Pengelolaan Kawasan Disiapkan Bersama Danantara

“Kami telah dan sedang berkoordinasi dengan Danantara untuk merancang ulang pengelolaan kompleks area Hotel Sultan dan sekitarnya untuk bisa kita optimalkan peruntukannya sehingga kita berharap juga akan dapat menambah pemasukan kepada negara,” kata Prasetyo saat rapat kerja dengan Komisi XIII DPR RI di Jakarta, Rabu.

Prasetyo menjelaskan Kementerian Sekretariat Negara telah berhasil mengambil kembali aset Hotel Sultan pada 18 Juni 2026 setelah polemik yang berlangsung sekitar delapan tahun.

“Dari seluruh proses hukum dinyatakan bahwa Hotel Sultan itu adalah milik negara yang pengelolaannya kepada pihak ketiga telah selesai sehingga kita hanya menjalankan proses hukum berdasarkan hasil ketetapan dari pengadilan,” ungkapnya.

Ia menambahkan proses pengosongan aset masih berlangsung dan diperkirakan membutuhkan waktu sekitar satu bulan sebelum seluruh kawasan diserahkan kepada Danantara.

Revitalisasi Kawasan Ditargetkan Dongkrak Pariwisata

Sebelumnya, Kepala BPI Danantara Rosan Roeslani menyatakan revitalisasi menyeluruh kawasan Gelora Bung Karno (GBK), termasuk eks Hotel Sultan, ditargetkan mampu meningkatkan rata-rata pengeluaran wisatawan mancanegara selama berkunjung ke Indonesia.

“Average spending kita itu baru 1.100-an dolar AS lebih. Nah, bagaimana untuk meningkatkan average spending-nya juga,” ujar Rosan.

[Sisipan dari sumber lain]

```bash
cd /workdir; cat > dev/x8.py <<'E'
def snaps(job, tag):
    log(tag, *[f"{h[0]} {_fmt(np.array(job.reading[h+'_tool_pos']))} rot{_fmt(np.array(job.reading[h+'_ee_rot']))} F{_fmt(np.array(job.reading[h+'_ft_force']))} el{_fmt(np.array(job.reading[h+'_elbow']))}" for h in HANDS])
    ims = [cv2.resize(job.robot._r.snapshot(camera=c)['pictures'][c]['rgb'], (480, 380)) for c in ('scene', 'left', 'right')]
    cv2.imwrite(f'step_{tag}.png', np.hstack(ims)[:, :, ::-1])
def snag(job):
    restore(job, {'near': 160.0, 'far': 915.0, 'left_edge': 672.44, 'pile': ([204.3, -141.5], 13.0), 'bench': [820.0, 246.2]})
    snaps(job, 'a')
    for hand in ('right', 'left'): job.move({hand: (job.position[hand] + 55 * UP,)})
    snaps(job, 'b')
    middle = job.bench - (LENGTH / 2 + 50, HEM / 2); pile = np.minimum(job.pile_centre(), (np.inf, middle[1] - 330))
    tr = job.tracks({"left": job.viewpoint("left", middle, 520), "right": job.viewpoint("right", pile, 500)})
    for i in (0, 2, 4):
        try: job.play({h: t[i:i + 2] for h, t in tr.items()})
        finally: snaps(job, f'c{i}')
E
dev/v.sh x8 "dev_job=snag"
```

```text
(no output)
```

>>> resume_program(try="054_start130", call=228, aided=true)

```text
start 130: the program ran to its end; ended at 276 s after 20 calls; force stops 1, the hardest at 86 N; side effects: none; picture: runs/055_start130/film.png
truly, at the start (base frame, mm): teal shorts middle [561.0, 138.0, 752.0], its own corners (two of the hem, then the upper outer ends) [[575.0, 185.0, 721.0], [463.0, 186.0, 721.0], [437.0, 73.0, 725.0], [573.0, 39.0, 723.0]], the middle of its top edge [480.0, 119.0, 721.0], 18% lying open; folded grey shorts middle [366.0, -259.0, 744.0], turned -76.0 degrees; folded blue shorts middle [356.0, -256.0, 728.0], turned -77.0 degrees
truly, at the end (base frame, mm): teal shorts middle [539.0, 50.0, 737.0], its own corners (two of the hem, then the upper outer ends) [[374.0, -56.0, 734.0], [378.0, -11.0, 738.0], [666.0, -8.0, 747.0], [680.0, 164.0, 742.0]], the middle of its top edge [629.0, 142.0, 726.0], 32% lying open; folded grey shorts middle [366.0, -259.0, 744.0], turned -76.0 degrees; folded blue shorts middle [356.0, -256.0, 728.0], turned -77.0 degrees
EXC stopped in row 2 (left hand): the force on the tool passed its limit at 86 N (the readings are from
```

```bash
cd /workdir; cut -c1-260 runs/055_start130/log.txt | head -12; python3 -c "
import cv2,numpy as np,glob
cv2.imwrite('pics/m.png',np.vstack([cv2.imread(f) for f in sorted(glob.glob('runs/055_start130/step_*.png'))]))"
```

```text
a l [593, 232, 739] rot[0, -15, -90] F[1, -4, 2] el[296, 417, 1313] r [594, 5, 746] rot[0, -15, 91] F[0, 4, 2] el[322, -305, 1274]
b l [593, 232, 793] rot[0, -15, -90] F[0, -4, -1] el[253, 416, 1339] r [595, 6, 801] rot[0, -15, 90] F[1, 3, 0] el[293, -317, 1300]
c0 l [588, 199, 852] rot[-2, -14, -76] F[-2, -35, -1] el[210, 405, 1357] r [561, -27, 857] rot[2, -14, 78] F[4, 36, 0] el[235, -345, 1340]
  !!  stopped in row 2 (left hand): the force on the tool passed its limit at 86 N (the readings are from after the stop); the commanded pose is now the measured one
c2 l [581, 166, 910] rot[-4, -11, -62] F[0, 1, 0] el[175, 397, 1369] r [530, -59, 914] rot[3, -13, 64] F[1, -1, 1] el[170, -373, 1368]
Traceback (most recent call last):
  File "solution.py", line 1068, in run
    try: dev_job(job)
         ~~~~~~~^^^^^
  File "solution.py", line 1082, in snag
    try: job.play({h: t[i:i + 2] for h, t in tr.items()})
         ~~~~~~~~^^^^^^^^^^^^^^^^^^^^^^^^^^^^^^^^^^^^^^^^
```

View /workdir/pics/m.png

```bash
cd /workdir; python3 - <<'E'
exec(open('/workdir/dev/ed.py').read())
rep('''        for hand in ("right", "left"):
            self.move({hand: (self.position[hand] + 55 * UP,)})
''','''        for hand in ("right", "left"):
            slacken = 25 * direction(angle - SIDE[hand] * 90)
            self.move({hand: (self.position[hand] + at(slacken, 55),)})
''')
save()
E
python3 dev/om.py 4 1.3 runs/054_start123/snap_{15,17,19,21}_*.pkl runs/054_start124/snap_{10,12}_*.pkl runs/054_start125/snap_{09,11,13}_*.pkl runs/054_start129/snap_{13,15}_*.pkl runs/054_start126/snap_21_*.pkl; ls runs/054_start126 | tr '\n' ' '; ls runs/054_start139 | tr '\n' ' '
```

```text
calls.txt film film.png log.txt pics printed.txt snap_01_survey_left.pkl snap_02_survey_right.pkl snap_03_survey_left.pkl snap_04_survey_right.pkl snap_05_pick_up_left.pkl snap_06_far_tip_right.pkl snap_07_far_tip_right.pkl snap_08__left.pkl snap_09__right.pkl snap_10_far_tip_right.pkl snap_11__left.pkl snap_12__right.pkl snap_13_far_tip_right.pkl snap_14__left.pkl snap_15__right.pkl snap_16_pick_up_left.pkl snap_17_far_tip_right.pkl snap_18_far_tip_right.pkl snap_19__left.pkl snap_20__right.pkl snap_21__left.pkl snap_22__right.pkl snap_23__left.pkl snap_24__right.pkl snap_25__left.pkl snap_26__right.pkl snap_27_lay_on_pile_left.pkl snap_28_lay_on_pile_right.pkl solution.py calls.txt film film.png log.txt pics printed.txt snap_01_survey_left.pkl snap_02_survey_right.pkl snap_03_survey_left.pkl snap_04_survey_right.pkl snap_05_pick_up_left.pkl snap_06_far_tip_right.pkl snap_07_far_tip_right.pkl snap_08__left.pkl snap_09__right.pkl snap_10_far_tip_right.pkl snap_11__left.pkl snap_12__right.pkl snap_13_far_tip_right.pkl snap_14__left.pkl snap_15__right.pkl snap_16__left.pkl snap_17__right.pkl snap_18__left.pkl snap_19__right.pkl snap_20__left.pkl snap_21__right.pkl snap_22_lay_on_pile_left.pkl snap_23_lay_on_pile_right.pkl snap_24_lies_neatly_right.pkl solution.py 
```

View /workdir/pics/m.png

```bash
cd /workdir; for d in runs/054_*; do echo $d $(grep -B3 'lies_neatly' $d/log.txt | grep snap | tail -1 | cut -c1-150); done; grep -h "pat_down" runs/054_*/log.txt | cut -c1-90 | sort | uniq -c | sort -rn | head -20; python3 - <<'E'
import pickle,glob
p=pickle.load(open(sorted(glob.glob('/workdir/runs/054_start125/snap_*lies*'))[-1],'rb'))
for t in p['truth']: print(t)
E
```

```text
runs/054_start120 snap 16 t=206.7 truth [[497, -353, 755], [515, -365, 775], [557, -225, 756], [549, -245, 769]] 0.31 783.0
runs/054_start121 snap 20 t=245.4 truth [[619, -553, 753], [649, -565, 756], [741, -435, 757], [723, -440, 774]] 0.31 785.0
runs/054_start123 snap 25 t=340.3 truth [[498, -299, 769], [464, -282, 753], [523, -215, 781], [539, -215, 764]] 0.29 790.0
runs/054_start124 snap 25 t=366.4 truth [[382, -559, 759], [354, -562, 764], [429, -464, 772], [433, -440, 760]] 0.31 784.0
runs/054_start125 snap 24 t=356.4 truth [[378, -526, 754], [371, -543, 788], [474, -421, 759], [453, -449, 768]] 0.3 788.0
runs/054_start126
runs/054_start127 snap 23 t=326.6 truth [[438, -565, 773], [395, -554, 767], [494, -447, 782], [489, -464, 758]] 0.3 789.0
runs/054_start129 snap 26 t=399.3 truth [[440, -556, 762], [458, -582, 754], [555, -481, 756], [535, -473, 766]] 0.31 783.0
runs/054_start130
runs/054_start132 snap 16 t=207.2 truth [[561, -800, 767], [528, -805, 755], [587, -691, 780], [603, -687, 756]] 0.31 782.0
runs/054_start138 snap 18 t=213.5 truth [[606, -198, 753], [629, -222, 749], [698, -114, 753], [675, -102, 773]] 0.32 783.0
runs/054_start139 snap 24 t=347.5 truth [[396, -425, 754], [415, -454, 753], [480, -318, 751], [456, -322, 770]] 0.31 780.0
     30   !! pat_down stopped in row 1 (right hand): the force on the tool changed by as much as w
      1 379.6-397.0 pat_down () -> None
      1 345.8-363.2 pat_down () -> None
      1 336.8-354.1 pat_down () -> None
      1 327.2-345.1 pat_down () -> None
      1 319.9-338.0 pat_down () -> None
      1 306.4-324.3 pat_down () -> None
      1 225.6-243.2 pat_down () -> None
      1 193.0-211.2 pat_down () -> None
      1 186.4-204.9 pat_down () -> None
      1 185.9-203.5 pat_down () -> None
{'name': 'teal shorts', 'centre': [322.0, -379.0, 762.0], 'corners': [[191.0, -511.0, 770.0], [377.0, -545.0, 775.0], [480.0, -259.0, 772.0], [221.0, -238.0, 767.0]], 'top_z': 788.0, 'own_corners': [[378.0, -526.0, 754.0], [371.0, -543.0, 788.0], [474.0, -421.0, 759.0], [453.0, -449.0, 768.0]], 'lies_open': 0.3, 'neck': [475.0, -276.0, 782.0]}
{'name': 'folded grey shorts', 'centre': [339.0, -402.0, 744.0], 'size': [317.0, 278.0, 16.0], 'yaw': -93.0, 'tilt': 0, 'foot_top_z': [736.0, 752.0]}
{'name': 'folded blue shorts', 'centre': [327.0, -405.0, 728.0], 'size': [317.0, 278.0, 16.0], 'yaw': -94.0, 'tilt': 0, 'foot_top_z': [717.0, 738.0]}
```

Menurut Rosan, daya saing sektor pariwisata Indonesia masih tertinggal dibandingkan sejumlah negara di Asia Tenggara sehingga diperlukan pengembangan destinasi dan ekosistem pariwisata yang lebih kompetitif.

Ia mengatakan Danantara akan menerapkan strategi pengembangan yang menyasar berbagai segmen wisata, mulai dari wisata massal hingga wisata minat khusus bernilai ekonomi tinggi.